Communication goes both ways
By Laura Alden, Contributor
Content warning on this article for mentions of sexual harassment and assault.
The #MeToo movement is important; as women, we’re fed up with sexual harassment. We’re fed up with men trying to convince us to have sex after we say no. As we have seen recently in “Grace’s” story regarding her date with Aziz Ansari, well-known actor and feminist, in which she felt violated and left in tears, we’re also fed up with the skewed power dynamic and walking away from dates unsure if we have just been taken advantage of.
I have been in Grace’s shoes; I have experienced some men’s sexual tunnel vision and walked away from experiences feeling like I had ridden a roller coaster I wasn’t sure I bought a ticket for. However, during the morning after, I looked not straight towards the men I had been with. Instead, I turned to myself to make sure I had made all the right moves to protect myself, and to make sure I had communicated in a way that would get all my needs met. Had I said no strongly enough, or at all? Had I used proper language to express my needs clearly? I’d say that 99 per cent of the time the answer was a no. I had become a deer in the headlights, and, without the men I was with knowing how to visually recognize a woman freezing up or what that felt like during physical relations, the sex had continued as normal, without any check-ins. Of course, there have also been times when I raised my concerns and needs to previous partners and they fell upon deaf or defensive ears. I walked away then, as I knew my needs would never be met by them.

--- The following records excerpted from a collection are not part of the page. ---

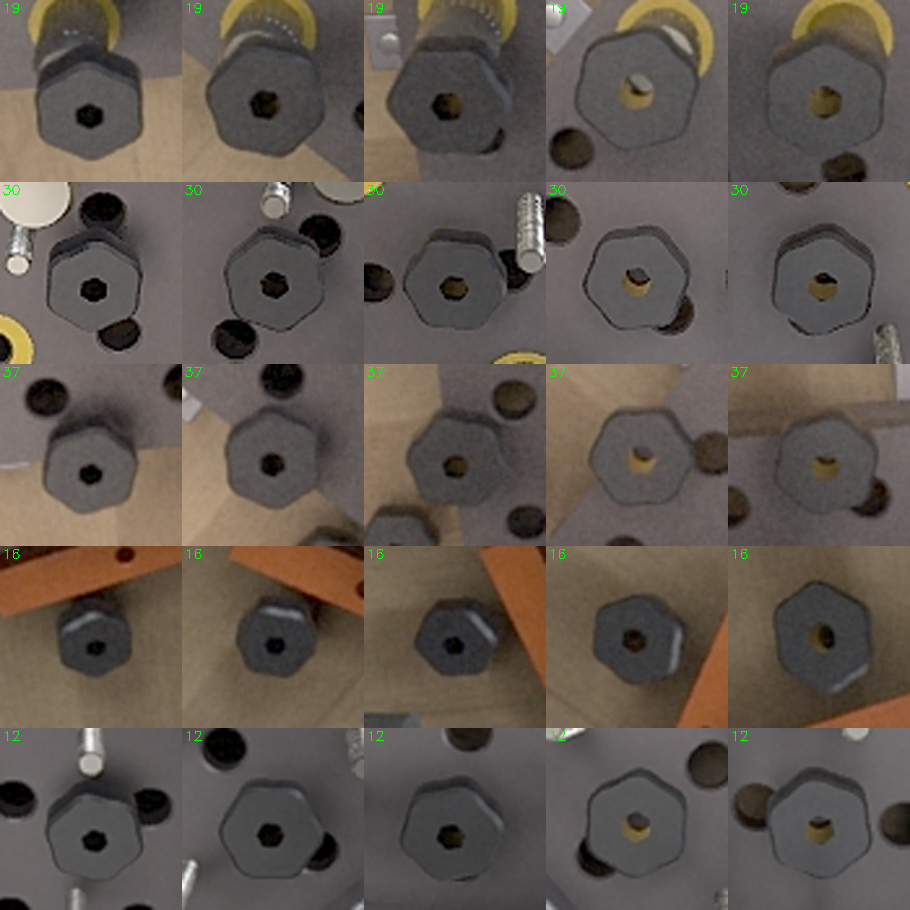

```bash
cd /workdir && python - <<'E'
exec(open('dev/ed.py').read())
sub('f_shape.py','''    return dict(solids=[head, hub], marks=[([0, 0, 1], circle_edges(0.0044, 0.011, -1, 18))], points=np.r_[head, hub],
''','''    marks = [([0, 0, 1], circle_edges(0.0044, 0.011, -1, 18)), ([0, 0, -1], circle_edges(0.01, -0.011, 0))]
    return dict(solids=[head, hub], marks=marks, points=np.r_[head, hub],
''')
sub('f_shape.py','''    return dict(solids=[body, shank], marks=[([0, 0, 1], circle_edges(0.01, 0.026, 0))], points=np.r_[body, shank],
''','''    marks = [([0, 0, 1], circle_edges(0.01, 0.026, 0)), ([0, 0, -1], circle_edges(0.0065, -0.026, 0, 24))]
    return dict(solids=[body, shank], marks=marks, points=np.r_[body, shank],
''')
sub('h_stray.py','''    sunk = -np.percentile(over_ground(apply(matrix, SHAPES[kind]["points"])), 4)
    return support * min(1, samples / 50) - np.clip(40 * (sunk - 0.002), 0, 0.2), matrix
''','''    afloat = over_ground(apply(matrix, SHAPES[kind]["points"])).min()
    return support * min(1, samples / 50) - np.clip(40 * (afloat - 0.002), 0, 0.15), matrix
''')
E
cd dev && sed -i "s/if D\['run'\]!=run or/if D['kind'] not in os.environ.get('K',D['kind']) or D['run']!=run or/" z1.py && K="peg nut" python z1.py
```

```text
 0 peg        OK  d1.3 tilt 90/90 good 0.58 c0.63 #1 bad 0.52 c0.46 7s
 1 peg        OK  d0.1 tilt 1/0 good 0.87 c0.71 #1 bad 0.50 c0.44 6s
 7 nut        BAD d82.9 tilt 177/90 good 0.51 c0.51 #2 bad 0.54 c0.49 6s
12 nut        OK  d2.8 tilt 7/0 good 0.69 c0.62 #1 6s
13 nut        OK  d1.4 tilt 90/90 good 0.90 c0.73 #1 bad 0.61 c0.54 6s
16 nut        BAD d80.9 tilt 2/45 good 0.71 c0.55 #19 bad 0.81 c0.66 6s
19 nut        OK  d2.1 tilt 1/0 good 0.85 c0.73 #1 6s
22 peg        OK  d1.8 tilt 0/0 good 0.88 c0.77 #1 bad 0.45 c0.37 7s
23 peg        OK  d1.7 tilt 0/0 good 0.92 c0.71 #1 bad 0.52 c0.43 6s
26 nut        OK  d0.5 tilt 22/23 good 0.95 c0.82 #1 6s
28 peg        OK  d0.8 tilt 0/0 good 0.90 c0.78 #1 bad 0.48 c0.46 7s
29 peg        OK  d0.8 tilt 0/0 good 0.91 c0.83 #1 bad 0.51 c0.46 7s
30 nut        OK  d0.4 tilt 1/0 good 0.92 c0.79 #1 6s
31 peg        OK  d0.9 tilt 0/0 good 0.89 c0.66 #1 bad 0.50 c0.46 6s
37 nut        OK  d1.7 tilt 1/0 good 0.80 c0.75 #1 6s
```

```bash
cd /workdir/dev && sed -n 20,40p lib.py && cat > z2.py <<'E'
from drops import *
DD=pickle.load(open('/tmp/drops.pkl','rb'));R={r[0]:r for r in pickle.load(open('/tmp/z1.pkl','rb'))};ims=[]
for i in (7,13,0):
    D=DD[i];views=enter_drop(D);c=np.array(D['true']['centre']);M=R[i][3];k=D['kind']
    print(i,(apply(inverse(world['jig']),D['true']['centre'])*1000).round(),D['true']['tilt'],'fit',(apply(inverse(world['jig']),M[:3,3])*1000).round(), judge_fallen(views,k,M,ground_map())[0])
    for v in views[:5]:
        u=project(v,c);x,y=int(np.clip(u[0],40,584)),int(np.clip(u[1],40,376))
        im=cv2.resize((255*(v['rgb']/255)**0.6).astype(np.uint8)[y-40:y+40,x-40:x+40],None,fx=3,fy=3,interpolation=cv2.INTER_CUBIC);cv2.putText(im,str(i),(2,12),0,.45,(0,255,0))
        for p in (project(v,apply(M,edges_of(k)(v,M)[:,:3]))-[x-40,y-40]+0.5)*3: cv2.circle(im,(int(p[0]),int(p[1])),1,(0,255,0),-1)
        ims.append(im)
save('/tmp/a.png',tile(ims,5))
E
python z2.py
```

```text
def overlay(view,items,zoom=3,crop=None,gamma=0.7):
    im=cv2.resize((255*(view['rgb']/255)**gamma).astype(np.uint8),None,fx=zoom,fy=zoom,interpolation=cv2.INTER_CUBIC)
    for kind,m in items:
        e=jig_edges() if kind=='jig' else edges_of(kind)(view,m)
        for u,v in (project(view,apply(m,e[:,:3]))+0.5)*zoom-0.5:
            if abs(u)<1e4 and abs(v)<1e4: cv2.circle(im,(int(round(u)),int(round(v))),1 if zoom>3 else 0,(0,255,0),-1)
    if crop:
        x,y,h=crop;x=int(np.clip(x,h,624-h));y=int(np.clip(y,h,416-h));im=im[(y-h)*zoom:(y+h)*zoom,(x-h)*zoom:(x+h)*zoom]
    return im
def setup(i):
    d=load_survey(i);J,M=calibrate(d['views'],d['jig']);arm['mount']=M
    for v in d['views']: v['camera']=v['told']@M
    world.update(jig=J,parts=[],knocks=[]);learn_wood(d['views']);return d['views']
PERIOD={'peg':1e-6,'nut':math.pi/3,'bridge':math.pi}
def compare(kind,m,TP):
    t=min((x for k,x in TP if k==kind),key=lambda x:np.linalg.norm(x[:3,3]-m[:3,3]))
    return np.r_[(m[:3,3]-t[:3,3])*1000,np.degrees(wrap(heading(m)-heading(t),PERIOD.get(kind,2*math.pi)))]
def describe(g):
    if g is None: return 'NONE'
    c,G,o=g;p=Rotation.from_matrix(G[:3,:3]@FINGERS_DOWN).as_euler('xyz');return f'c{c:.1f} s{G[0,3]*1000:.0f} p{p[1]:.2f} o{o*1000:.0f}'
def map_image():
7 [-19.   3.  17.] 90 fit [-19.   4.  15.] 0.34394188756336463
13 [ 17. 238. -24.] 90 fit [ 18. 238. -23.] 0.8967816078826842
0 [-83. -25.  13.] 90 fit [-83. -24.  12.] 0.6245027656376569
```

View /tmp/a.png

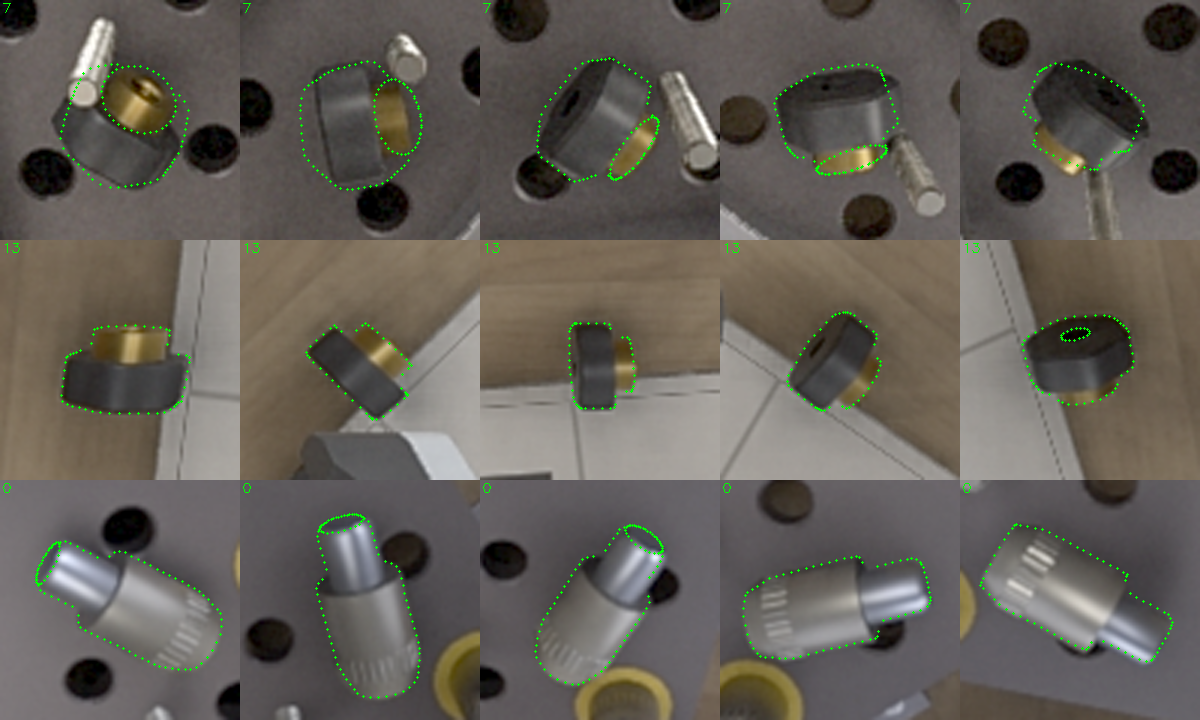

We have grown up in a world where people are taught to think that men are sexy when they are strong and take charge, and that it’s normal for women to say no just to play hard to get. This world is slowly changing, but the key word here is “slowly.” Aziz Ansari is an example of putting the cart before the horse, thinking that the idea that wearing a pin that states the words “Time’s Up” will make this change so quickly. His wearing of the pin was done with the best intentions, I believe, but he is a prime example of what happens when best intentions exist without the underlying foundations of proper communication. He is not a monster, and should not be compared to cruel men like Harvey Weinstein.
Ansari is a man who was brought up in a world with unclear sexual rules, with social norms dictated by porn, movies, and television, along with a blanket of shame that covers questions like “Can I kiss you?” or “Do you want to have sex with me?” These are all made worse with a lack of learned human tools like vulnerability and truthful, open communication.
Playing it cool is the game in dating, and that works against every side. It keeps men from softly asking if they can touch us instead of playing it strong and fearless, and it keeps women from saying “What you are doing makes me afraid,” in real time, instead of the day after in a text message.
We are pushing for consent, and for these vulnerable questions to be asked. At the same time, we are pushing against the social norms that have been around for years. This is not an excuse, this is reality. Habits are hard to break, and instilling fear through public shaming is not the way to go; patience, understanding, and, above all, nonviolent communication to get our goals met, is. We don’t have to have sex any time we aren’t feeling it, but should open communication to our partners or one-night stands to figure out what went wrong after the fact instead of throwing blame and shutting everything down. We must face their flaws, and our own, to grow and understand what we want and how to get it. These words are not meant to discredit women who have experienced sexual assault or rape. These are serious, hurtful actions. However, in the seemingly grey area experiences, like with Grace and Aziz, better communication is key—as long as both sexes are willing to listen. We need to start giving more men the benefit of the doubt while firmly leaving those who don’t deserve it.
It is noted in Grace’s account that she did protest to Aziz’s actions, but the passive, non-confrontational ways in which she did (pulling away, not moving) fits into the shy, hard-to-get persona that is stereotyped to women and continues to muddle the line between consent and sexual expression. We cannot expect men to read our minds, mumblings, or mixed signals, but we can expect men to listen to us when we raise our hands and firmly say “No, I do not want sex right now. Stop. Now.” What would it have been like if Grace had said “No, no sex. I am very uncomfortable right now because of your actions. Either we keep our clothes on, or I am leaving” and stuck to it? These words can be hard to say in real time, but it’s up to women to learn how to say them clearly, strongly, and without violent aggression, or laughing to lighten the tension. We must rise to the challenge of leaving a situation, but only after we know our properly-communicated needs will not be heard. It’s up to us to create a strong, clear, non-aggressive “No.” Only when this is properly established will men listen and accept it.